Nella prima applicazione delle norme sulla cosiddetta “nuova schiavitù” le indagini hanno evidenziato un controllo totale e assoluto del trafficante sulla vittima, con l’assorbimento assoluto di ogni forma di volontà e autonomia di quest’ultima con la perpetrazione sulla vittima di violenze fisiche e morali ormai quasi dimenticate in Paesi civili.
Ma proprio questi atteggiamenti così violenti potevano facilmente dimostrare la responsabilità degli imputati ai quali quei reati venivano contestati; negli anni le violenze così palesi sono diminuite e il controllo della vittima è più flessibile anche se non meno effettivo, si è lasciata ad essa una certa libertà di movimento, si è tenuto cioè un comportamento che rendesse difficile dimostrare l’elemento oggettivo dei reati di cui agli articoli 600 e 601 del codice penale.

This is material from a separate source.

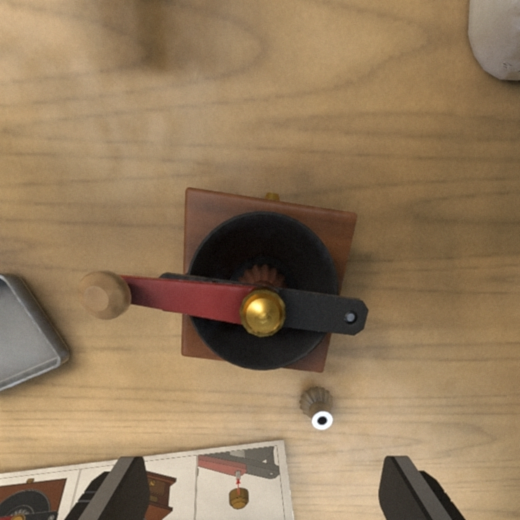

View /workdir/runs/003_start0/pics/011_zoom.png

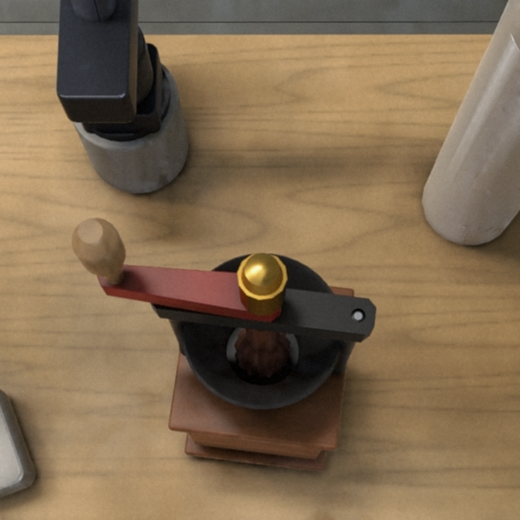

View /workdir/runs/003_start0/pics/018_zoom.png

In alcuni casi, addirittura, la vittima giunge ad affermare che, seppure si è trovata nella situazione prevista da quelle norme, tuttavia essa ha ricevuto comunque un beneficio economico per sé o la sua famiglia.
È evidente come siffatti atteggiamenti finiscono per essere di sostanziale aiuto ai trafficanti e spesso sono alla base di ingiustificate assoluzioni da parte di tribunali, nonostante sia la legislazione nazionale che quella internazionale ribadiscano che non è discriminante il consenso della vittima (si veda anche l’articolo 2 delle Direttiva 2011 della Ue).